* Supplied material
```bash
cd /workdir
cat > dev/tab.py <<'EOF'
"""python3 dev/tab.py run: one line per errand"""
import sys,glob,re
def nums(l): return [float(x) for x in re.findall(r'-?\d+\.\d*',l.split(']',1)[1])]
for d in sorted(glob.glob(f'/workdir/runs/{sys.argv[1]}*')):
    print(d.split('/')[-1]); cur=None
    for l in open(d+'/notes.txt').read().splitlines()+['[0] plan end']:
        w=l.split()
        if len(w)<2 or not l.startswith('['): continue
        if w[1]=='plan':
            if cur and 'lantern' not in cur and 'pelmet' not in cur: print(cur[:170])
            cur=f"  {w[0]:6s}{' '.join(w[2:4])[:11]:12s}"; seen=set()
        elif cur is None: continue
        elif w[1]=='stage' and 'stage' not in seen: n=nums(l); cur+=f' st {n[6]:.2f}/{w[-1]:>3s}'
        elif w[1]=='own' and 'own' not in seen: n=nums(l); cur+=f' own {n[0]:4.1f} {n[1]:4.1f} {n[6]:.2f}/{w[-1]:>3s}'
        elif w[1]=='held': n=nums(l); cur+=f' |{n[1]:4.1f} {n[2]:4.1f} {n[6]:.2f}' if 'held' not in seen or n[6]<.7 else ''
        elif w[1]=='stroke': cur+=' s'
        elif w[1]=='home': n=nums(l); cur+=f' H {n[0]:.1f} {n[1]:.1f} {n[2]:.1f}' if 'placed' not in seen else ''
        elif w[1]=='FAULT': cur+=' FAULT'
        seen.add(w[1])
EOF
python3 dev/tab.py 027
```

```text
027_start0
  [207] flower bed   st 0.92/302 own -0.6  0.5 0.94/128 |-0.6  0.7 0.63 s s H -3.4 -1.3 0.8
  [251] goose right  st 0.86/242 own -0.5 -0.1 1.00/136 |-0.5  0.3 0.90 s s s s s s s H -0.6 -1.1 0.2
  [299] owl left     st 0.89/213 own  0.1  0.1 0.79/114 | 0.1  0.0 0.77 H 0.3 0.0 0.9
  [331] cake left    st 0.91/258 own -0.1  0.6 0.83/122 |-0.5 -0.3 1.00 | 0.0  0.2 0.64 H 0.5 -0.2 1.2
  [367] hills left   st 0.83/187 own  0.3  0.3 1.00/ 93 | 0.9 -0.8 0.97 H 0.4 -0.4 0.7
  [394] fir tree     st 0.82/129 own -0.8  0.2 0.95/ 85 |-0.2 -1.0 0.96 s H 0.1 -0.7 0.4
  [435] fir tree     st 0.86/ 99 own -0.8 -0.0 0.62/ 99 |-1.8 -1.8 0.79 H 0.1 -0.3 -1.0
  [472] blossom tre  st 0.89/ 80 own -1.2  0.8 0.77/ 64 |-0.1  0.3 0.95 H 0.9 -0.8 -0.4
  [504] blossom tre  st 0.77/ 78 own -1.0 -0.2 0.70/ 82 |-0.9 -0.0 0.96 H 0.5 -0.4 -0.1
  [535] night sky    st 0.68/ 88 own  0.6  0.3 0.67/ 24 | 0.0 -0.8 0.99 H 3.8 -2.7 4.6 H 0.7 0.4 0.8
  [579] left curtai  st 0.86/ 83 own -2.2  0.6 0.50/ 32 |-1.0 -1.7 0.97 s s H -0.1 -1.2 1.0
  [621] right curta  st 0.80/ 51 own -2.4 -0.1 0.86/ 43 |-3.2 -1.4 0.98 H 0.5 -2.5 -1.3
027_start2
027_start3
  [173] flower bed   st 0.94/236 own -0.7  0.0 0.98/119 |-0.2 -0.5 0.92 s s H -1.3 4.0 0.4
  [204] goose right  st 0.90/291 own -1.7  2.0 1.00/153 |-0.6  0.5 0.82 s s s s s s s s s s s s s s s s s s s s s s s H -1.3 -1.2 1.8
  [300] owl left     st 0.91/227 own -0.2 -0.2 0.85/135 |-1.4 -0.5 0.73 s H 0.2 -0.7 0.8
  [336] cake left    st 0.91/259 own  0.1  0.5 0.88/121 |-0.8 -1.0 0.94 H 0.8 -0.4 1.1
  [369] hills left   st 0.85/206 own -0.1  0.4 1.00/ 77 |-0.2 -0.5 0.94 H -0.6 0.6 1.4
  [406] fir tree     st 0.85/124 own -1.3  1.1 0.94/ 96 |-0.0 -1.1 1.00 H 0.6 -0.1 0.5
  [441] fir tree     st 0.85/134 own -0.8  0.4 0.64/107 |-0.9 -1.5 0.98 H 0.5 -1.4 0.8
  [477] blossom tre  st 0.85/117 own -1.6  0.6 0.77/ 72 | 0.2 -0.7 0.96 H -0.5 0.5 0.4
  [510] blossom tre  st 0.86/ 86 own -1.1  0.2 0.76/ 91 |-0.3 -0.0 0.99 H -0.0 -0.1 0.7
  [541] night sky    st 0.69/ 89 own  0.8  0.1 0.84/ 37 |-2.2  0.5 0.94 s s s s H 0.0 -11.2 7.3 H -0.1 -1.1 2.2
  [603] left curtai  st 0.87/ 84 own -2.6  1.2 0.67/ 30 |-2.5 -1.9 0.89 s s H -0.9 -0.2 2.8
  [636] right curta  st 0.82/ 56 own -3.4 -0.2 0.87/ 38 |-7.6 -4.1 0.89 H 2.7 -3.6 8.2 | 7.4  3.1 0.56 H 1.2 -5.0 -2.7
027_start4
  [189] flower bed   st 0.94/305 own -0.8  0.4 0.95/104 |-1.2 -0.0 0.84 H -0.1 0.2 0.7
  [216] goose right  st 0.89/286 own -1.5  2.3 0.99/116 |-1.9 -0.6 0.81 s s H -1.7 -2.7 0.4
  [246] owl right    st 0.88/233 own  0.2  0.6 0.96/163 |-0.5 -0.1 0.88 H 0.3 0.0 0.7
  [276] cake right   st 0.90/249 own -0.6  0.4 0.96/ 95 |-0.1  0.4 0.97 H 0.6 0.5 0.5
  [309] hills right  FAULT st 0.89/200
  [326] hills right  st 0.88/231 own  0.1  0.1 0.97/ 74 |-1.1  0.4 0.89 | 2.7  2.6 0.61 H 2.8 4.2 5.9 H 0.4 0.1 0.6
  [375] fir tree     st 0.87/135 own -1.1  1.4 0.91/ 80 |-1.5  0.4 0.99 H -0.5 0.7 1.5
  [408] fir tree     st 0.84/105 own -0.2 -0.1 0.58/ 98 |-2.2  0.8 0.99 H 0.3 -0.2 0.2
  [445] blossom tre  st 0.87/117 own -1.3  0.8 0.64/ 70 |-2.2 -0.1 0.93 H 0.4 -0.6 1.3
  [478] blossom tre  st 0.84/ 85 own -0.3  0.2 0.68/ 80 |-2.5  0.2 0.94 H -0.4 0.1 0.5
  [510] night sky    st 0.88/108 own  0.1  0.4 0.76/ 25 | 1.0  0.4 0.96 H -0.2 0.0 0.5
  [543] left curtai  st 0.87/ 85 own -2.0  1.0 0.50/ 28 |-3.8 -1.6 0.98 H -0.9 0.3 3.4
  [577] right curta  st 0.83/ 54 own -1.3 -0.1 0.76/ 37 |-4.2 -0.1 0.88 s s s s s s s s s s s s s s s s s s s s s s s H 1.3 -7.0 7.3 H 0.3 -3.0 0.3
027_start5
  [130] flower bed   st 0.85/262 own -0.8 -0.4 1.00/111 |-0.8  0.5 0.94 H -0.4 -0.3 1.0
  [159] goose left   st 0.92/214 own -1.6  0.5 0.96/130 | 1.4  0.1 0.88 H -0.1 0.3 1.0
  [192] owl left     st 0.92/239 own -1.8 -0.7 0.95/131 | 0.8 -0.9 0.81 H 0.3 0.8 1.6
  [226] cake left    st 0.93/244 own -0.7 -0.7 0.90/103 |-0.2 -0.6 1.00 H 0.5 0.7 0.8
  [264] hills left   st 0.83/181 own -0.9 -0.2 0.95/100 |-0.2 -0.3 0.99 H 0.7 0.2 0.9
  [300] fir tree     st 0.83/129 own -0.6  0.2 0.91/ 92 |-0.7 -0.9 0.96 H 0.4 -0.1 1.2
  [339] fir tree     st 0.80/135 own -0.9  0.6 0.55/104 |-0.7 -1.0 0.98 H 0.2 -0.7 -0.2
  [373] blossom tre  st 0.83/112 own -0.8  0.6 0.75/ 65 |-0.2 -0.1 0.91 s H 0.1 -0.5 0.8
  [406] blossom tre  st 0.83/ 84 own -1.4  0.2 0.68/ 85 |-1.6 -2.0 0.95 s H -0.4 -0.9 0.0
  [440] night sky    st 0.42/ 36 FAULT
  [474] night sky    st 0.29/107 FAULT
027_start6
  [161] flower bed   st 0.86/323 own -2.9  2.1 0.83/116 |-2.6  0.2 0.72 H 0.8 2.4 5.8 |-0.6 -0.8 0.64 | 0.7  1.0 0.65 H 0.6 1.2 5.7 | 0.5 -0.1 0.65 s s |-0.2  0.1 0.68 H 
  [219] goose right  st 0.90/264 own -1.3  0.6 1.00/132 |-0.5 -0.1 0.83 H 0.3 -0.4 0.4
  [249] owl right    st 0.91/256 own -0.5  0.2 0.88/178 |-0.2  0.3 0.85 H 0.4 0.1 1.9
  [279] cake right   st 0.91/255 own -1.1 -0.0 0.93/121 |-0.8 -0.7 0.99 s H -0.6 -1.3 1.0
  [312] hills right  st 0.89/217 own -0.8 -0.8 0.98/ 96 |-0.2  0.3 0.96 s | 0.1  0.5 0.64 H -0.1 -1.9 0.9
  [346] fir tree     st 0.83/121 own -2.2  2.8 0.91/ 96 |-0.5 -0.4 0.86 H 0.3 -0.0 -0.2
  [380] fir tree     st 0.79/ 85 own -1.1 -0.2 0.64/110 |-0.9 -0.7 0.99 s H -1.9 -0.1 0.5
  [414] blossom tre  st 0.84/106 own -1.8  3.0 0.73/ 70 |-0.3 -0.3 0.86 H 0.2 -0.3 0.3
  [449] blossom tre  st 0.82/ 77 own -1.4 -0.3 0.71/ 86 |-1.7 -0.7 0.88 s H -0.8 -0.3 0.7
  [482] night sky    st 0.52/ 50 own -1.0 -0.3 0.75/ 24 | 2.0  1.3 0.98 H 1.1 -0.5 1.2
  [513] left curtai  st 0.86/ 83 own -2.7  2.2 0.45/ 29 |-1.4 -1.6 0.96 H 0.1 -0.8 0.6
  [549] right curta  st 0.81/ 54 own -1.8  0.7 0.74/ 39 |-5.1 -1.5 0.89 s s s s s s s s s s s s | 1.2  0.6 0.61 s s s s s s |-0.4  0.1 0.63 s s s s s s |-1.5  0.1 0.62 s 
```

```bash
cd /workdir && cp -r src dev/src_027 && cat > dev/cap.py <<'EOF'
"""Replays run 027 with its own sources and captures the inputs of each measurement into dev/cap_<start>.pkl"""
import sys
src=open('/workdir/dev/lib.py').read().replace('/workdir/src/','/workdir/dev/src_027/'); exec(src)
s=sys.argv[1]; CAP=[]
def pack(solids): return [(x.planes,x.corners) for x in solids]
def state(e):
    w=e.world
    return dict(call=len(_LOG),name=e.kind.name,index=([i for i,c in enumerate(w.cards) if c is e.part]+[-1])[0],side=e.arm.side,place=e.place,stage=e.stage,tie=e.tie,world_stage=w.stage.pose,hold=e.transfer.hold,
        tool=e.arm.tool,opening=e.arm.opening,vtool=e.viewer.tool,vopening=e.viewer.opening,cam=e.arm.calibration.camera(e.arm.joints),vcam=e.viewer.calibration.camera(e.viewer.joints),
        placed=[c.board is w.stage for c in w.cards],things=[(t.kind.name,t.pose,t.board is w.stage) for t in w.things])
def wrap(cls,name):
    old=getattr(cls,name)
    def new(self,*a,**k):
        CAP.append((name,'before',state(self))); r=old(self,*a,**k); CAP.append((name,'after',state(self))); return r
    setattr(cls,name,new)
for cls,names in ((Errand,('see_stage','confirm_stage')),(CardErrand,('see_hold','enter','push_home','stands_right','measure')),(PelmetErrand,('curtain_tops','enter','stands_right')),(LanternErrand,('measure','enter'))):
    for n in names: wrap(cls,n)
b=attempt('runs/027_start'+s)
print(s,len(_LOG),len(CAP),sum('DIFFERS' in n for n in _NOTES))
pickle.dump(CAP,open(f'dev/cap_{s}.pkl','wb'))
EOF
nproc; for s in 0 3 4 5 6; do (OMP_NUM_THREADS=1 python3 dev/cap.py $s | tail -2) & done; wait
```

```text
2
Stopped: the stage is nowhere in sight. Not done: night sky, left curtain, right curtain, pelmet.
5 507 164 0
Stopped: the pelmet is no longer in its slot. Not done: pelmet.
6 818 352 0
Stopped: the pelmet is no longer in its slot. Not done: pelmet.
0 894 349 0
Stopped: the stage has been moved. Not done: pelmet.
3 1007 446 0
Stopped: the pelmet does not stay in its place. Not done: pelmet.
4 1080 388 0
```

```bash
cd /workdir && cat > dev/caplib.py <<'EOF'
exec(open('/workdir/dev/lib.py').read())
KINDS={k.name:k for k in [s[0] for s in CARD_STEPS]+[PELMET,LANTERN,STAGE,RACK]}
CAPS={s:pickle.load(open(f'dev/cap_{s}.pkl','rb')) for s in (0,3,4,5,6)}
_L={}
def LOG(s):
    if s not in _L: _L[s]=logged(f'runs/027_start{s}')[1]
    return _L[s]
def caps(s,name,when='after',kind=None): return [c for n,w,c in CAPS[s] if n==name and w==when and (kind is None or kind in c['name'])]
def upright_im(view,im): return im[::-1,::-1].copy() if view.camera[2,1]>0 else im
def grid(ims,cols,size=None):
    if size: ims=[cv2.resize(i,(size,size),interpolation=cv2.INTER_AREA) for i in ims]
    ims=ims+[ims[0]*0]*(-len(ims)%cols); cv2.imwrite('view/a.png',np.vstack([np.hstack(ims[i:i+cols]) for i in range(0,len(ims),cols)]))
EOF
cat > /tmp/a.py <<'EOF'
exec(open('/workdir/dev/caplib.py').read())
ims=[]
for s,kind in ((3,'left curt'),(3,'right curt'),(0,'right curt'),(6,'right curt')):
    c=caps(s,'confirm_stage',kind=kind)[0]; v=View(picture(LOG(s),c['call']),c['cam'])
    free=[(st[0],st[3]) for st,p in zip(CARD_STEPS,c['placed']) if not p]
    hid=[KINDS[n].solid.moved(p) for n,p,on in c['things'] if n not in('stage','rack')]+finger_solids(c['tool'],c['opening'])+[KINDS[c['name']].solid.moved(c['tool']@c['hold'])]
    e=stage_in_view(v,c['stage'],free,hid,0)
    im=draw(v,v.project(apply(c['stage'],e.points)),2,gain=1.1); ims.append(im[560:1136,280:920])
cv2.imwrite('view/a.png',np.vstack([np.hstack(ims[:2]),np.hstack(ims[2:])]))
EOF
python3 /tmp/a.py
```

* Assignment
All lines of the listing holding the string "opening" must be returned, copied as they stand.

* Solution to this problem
        tool=e.arm.tool,opening=e.arm.opening,vtool=e.viewer.tool,vopening=e.viewer.opening,cam=e.arm.calibration.camera(e.arm.joints),vcam=e.viewer.calibration.camera(e.viewer.joints),
    hid=[KINDS[n].solid.moved(p) for n,p,on in c['things'] if n not in('stage','rack')]+finger_solids(c['tool'],c['opening'])+[KINDS[c['name']].solid.moved(c['tool']@c['hold'])]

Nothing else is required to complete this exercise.